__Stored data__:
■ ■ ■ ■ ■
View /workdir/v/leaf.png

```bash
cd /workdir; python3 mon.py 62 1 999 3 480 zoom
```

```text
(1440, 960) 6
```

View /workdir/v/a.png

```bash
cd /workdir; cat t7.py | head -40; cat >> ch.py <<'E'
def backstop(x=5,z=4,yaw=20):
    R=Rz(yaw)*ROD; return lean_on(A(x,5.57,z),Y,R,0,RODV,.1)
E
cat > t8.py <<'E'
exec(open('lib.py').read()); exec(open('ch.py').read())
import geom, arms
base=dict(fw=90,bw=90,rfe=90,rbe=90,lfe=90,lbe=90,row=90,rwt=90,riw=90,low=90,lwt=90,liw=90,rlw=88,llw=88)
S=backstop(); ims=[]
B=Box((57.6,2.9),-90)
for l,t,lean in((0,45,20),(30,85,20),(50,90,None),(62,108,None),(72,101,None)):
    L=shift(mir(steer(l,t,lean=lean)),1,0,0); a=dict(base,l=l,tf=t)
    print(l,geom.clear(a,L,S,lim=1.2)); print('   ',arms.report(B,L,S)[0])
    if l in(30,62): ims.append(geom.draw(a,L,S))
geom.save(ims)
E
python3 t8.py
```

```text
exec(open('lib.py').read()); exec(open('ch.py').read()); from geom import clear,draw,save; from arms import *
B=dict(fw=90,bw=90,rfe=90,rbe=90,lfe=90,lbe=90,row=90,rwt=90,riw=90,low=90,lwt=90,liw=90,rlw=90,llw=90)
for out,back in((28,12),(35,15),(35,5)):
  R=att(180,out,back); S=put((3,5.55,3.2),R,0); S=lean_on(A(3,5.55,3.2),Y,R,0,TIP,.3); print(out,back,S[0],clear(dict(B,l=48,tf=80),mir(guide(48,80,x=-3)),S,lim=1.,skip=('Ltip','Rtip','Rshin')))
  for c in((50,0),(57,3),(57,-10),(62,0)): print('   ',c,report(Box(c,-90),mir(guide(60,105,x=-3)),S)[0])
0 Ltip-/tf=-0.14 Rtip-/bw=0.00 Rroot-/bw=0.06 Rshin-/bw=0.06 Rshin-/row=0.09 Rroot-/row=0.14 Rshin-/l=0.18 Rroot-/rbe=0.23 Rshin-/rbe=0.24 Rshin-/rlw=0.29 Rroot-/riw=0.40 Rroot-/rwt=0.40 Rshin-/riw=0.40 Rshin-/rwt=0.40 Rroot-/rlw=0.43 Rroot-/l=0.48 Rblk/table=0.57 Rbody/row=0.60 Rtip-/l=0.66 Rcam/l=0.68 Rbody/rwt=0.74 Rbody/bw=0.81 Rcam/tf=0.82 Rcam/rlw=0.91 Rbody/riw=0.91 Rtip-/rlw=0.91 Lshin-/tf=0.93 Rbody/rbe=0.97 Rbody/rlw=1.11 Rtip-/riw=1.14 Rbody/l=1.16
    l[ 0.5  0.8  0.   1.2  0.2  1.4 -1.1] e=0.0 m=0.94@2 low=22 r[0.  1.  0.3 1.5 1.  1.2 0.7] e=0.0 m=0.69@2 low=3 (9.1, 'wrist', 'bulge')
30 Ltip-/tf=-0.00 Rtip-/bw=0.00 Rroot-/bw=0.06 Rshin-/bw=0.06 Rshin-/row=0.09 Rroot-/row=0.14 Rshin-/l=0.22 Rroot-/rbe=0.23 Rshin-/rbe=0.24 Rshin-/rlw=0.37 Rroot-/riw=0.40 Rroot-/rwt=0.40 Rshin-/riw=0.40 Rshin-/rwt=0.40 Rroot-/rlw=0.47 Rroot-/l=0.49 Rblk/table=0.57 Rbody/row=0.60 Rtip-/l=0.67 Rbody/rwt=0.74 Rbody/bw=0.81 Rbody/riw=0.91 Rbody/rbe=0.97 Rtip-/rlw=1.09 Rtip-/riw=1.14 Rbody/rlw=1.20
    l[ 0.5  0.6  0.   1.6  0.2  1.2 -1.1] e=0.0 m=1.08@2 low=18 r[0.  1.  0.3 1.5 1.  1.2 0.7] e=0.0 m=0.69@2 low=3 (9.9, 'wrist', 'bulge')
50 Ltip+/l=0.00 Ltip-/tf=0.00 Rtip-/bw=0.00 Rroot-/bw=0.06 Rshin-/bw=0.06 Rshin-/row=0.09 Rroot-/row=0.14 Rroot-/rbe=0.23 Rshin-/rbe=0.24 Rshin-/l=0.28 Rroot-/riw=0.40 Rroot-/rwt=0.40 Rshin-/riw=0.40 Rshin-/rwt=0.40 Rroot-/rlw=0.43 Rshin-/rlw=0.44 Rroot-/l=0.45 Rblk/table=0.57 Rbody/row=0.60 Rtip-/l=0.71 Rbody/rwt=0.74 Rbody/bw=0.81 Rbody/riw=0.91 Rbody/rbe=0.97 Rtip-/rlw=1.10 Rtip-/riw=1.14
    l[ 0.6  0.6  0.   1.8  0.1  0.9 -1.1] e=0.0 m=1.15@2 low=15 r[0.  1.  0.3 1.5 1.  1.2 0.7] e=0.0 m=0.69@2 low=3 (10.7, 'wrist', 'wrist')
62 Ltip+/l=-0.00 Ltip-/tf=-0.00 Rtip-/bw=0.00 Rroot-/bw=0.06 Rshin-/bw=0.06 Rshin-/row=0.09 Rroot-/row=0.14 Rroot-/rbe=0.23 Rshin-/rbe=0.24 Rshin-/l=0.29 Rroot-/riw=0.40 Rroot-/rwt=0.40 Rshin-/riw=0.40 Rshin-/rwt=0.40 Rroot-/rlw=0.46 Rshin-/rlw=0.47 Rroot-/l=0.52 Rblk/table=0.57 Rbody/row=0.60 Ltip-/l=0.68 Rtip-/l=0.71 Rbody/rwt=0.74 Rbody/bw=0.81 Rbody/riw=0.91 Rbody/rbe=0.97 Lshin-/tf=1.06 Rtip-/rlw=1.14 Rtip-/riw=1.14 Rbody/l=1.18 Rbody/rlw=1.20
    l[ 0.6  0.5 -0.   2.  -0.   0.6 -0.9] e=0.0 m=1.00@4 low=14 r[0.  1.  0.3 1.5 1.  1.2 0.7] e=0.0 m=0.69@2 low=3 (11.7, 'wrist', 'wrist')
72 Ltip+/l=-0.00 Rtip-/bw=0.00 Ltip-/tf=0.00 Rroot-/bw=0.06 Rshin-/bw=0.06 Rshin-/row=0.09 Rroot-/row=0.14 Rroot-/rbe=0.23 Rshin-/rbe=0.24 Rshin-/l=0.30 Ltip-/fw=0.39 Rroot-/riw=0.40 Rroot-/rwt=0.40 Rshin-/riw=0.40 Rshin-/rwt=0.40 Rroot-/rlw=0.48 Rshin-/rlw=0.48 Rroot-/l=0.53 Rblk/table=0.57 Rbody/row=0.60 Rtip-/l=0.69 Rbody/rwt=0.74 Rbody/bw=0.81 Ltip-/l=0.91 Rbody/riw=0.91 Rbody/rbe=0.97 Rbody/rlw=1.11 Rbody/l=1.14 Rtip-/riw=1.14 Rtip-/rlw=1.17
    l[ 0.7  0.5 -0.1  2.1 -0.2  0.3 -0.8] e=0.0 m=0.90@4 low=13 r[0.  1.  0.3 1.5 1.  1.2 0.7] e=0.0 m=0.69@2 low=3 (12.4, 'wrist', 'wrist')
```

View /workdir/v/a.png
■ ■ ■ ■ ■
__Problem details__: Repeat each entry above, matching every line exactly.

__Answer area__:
View /workdir/v/leaf.png

```bash
cd /workdir; python3 mon.py 62 1 999 3 480 zoom
```

```text
(1440, 960) 6
```

View /workdir/v/a.png

```bash
cd /workdir; cat t7.py | head -40; cat >> ch.py <<'E'
def backstop(x=5,z=4,yaw=20):
    R=Rz(yaw)*ROD; return lean_on(A(x,5.57,z),Y,R,0,RODV,.1)
E
cat > t8.py <<'E'
exec(open('lib.py').read()); exec(open('ch.py').read())
import geom, arms
base=dict(fw=90,bw=90,rfe=90,rbe=90,lfe=90,lbe=90,row=90,rwt=90,riw=90,low=90,lwt=90,liw=90,rlw=88,llw=88)
S=backstop(); ims=[]
B=Box((57.6,2.9),-90)
for l,t,lean in((0,45,20),(30,85,20),(50,90,None),(62,108,None),(72,101,None)):
    L=shift(mir(steer(l,t,lean=lean)),1,0,0); a=dict(base,l=l,tf=t)
    print(l,geom.clear(a,L,S,lim=1.2)); print('   ',arms.report(B,L,S)[0])
    if l in(30,62): ims.append(geom.draw(a,L,S))
geom.save(ims)
E
python3 t8.py
```

```text
exec(open('lib.py').read()); exec(open('ch.py').read()); from geom import clear,draw,save; from arms import *
B=dict(fw=90,bw=90,rfe=90,rbe=90,lfe=90,lbe=90,row=90,rwt=90,riw=90,low=90,lwt=90,liw=90,rlw=90,llw=90)
for out,back in((28,12),(35,15),(35,5)):
  R=att(180,out,back); S=put((3,5.55,3.2),R,0); S=lean_on(A(3,5.55,3.2),Y,R,0,TIP,.3); print(out,back,S[0],clear(dict(B,l=48,tf=80),mir(guide(48,80,x=-3)),S,lim=1.,skip=('Ltip','Rtip','Rshin')))
  for c in((50,0),(57,3),(57,-10),(62,0)): print('   ',c,report(Box(c,-90),mir(guide(60,105,x=-3)),S)[0])
0 Ltip-/tf=-0.14 Rtip-/bw=0.00 Rroot-/bw=0.06 Rshin-/bw=0.06 Rshin-/row=0.09 Rroot-/row=0.14 Rshin-/l=0.18 Rroot-/rbe=0.23 Rshin-/rbe=0.24 Rshin-/rlw=0.29 Rroot-/riw=0.40 Rroot-/rwt=0.40 Rshin-/riw=0.40 Rshin-/rwt=0.40 Rroot-/rlw=0.43 Rroot-/l=0.48 Rblk/table=0.57 Rbody/row=0.60 Rtip-/l=0.66 Rcam/l=0.68 Rbody/rwt=0.74 Rbody/bw=0.81 Rcam/tf=0.82 Rcam/rlw=0.91 Rbody/riw=0.91 Rtip-/rlw=0.91 Lshin-/tf=0.93 Rbody/rbe=0.97 Rbody/rlw=1.11 Rtip-/riw=1.14 Rbody/l=1.16
    l[ 0.5  0.8  0.   1.2  0.2  1.4 -1.1] e=0.0 m=0.94@2 low=22 r[0.  1.  0.3 1.5 1.  1.2 0.7] e=0.0 m=0.69@2 low=3 (9.1, 'wrist', 'bulge')
30 Ltip-/tf=-0.00 Rtip-/bw=0.00 Rroot-/bw=0.06 Rshin-/bw=0.06 Rshin-/row=0.09 Rroot-/row=0.14 Rshin-/l=0.22 Rroot-/rbe=0.23 Rshin-/rbe=0.24 Rshin-/rlw=0.37 Rroot-/riw=0.40 Rroot-/rwt=0.40 Rshin-/riw=0.40 Rshin-/rwt=0.40 Rroot-/rlw=0.47 Rroot-/l=0.49 Rblk/table=0.57 Rbody/row=0.60 Rtip-/l=0.67 Rbody/rwt=0.74 Rbody/bw=0.81 Rbody/riw=0.91 Rbody/rbe=0.97 Rtip-/rlw=1.09 Rtip-/riw=1.14 Rbody/rlw=1.20
    l[ 0.5  0.6  0.   1.6  0.2  1.2 -1.1] e=0.0 m=1.08@2 low=18 r[0.  1.  0.3 1.5 1.  1.2 0.7] e=0.0 m=0.69@2 low=3 (9.9, 'wrist', 'bulge')
50 Ltip+/l=0.00 Ltip-/tf=0.00 Rtip-/bw=0.00 Rroot-/bw=0.06 Rshin-/bw=0.06 Rshin-/row=0.09 Rroot-/row=0.14 Rroot-/rbe=0.23 Rshin-/rbe=0.24 Rshin-/l=0.28 Rroot-/riw=0.40 Rroot-/rwt=0.40 Rshin-/riw=0.40 Rshin-/rwt=0.40 Rroot-/rlw=0.43 Rshin-/rlw=0.44 Rroot-/l=0.45 Rblk/table=0.57 Rbody/row=0.60 Rtip-/l=0.71 Rbody/rwt=0.74 Rbody/bw=0.81 Rbody/riw=0.91 Rbody/rbe=0.97 Rtip-/rlw=1.10 Rtip-/riw=1.14
    l[ 0.6  0.6  0.   1.8  0.1  0.9 -1.1] e=0.0 m=1.15@2 low=15 r[0.  1.  0.3 1.5 1.  1.2 0.7] e=0.0 m=0.69@2 low=3 (10.7, 'wrist', 'wrist')
62 Ltip+/l=-0.00 Ltip-/tf=-0.00 Rtip-/bw=0.00 Rroot-/bw=0.06 Rshin-/bw=0.06 Rshin-/row=0.09 Rroot-/row=0.14 Rroot-/rbe=0.23 Rshin-/rbe=0.24 Rshin-/l=0.29 Rroot-/riw=0.40 Rroot-/rwt=0.40 Rshin-/riw=0.40 Rshin-/rwt=0.40 Rroot-/rlw=0.46 Rshin-/rlw=0.47 Rroot-/l=0.52 Rblk/table=0.57 Rbody/row=0.60 Ltip-/l=0.68 Rtip-/l=0.71 Rbody/rwt=0.74 Rbody/bw=0.81 Rbody/riw=0.91 Rbody/rbe=0.97 Lshin-/tf=1.06 Rtip-/rlw=1.14 Rtip-/riw=1.14 Rbody/l=1.18 Rbody/rlw=1.20
    l[ 0.6  0.5 -0.   2.  -0.   0.6 -0.9] e=0.0 m=1.00@4 low=14 r[0.  1.  0.3 1.5 1.  1.2 0.7] e=0.0 m=0.69@2 low=3 (11.7, 'wrist', 'wrist')
72 Ltip+/l=-0.00 Rtip-/bw=0.00 Ltip-/tf=0.00 Rroot-/bw=0.06 Rshin-/bw=0.06 Rshin-/row=0.09 Rroot-/row=0.14 Rroot-/rbe=0.23 Rshin-/rbe=0.24 Rshin-/l=0.30 Ltip-/fw=0.39 Rroot-/riw=0.40 Rroot-/rwt=0.40 Rshin-/riw=0.40 Rshin-/rwt=0.40 Rroot-/rlw=0.48 Rshin-/rlw=0.48 Rroot-/l=0.53 Rblk/table=0.57 Rbody/row=0.60 Rtip-/l=0.69 Rbody/rwt=0.74 Rbody/bw=0.81 Ltip-/l=0.91 Rbody/riw=0.91 Rbody/rbe=0.97 Rbody/rlw=1.11 Rbody/l=1.14 Rtip-/riw=1.14 Rtip-/rlw=1.17
    l[ 0.7  0.5 -0.1  2.1 -0.2  0.3 -0.8] e=0.0 m=0.90@4 low=13 r[0.  1.  0.3 1.5 1.  1.2 0.7] e=0.0 m=0.69@2 low=3 (12.4, 'wrist', 'wrist')
```

View /workdir/v/a.png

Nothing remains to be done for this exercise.